No sé si éramos de sus mejores clientes pero sí de los más confiables o de los más confiados. Recuerdo su sorpresa la noche en que, desesperados, aparecimos en su conventillo en medio del Docke a comprarle. Nos quería matar. Por lo menos eso nos parecía cuando nos apuntaba con el revólver negro desde lo alto de la escalera. En otros rubros Black sería un vendedor muy confiable porque consumía su mercancía, pero en esta línea de trabajo eso endurecía un poco todas las transacciones.

-Ahora le compro al hijo. Vive ahí también. El Negrito ¿te acordás?

-Me acuerdo.

Me acuerdo la tarde que fuimos a la casa de Black a comprarle merca. Se había quedado con los chicos. La madre había ido a trabajar por que no tenían un mango. El Negrito volcó la taza de leche y no había más, ni leche, ni guita. Los noventas eran duros en todos los aspectos. Y Black, luego de retarlo, pensó en darle una uña de coca para que dejara de llorar y sacarle el hambre. Lo convencimos de no hacerlo no tanto por el Negrito, sino porque así conseguiríamos más.

Durante meses nos reímos pensando en el Negrito con los dientes de leche apretados surcando en su triciclo los pasillos del conventillo.

Mis hijos aprovechan mi viaje al pasado y corren en círculos, riéndose. No sé quién persigue a quién.

-¿Conocen al tío? – le digo a los chicos emocionado,

-Sip. Hola, tío – le dicen en un derroche de educación y de emoción para ellos.

-Chau, tío – lo saludan después casi a coro y corren hasta la entrada de la casa.

-Oíme, tenemos que hacer algo, eh- me dice y me toca el brazo porque no lo miro. Estoy viendo a mis hijos. -Salgamos a tomar, dale.

– Sí, sí –le respondo con la cabeza y lo miro a los ojos para que deje de tocarme. Me gustaría aspirar un par de rayas cortas, aunque no creo que sea la misma sensación de libertad y poder, pero qué importa.

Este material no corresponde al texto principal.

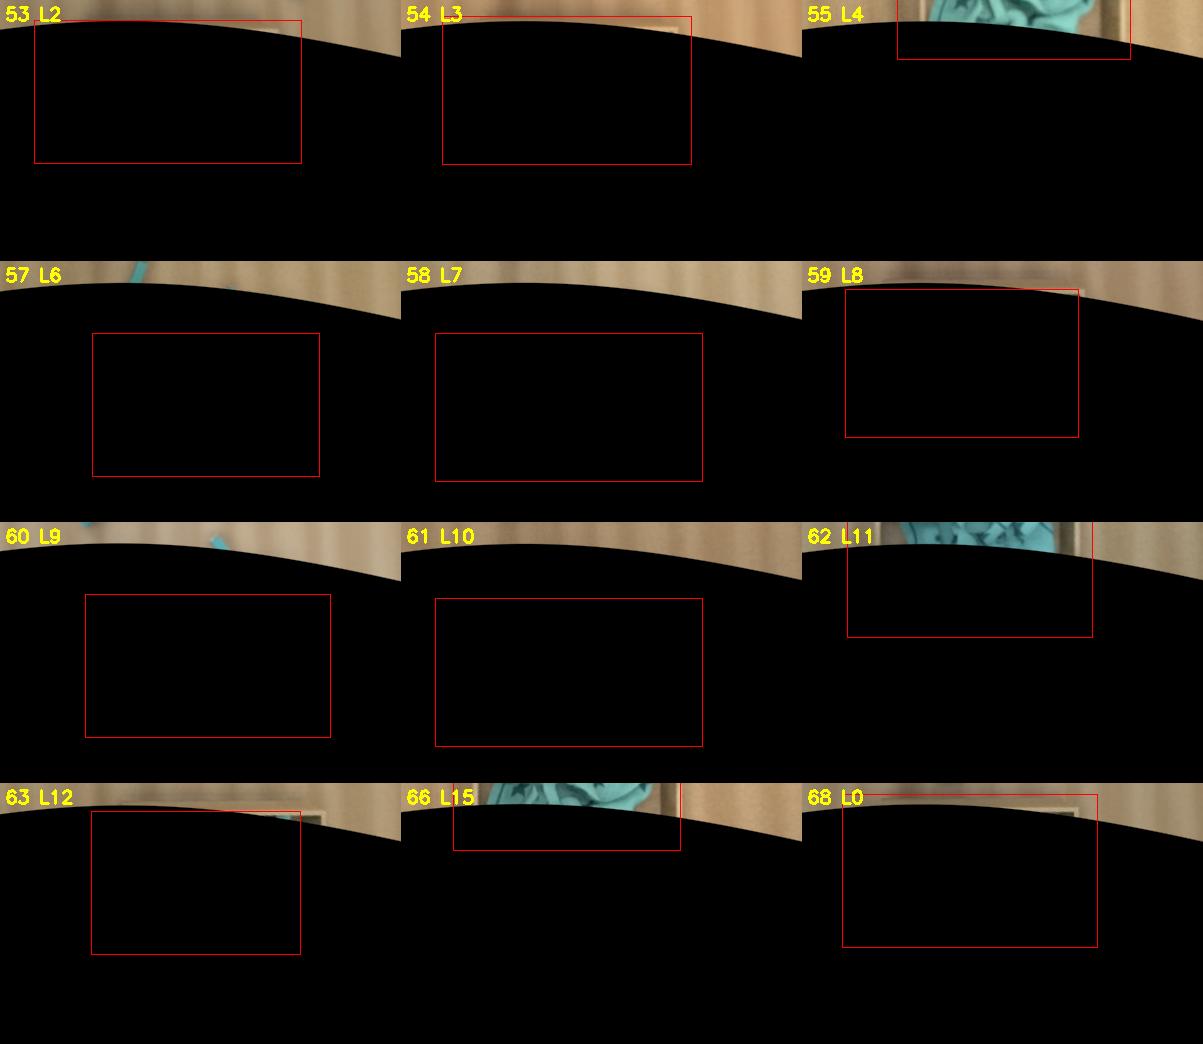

-Yo invito. Tengo una ticita linda y conozco un lugar donde ir manija. Por un tiro las minas te hacen un bucal en el baño- me dice con entusiasmo.- Ojo, no son la Xipolitakis, pero nosotros tampoco somos pilotos de Aerolíneas.

-Dale, dale – le digo, un poco de compromiso, pero también bastante ilusionado con una noche larga que amanezca distinto.

-Te espero acá, mostro, llevá los chicos. Te espero acá.

-Dale.- respondo.

Sé que lo denunciaron por violencia de género. Por lo que conozco las veces que todo se fue al diablo era cuando regresaba borracho y duro.  Observo que se mantiene a una distancia prudencial como si pesara sobre él una restricción.

La entrega de mis hijos es rápida y eficaz, un trámite burocrático de una oficina aduanera cualquiera. La abuela chequea si está todo en orden: mochilas, gomitas para el pelo, el sobre para la madre, y después de eso los acepta con un «saluden a su padre».

Los chicos no prestan demasiada atención a nada, cumplen y soportan los abrazos y los besos pero parece que ya están pensándose adentro, frente a la compu o la tele, con los primos, hasta que los vengan a buscar las madres.

-Chau, Rossi- me despide la abuela, mientras cierra la puerta pero antes de terminar me sugiere como suelen hacerlo en la familia: – Llevate a tu amigo.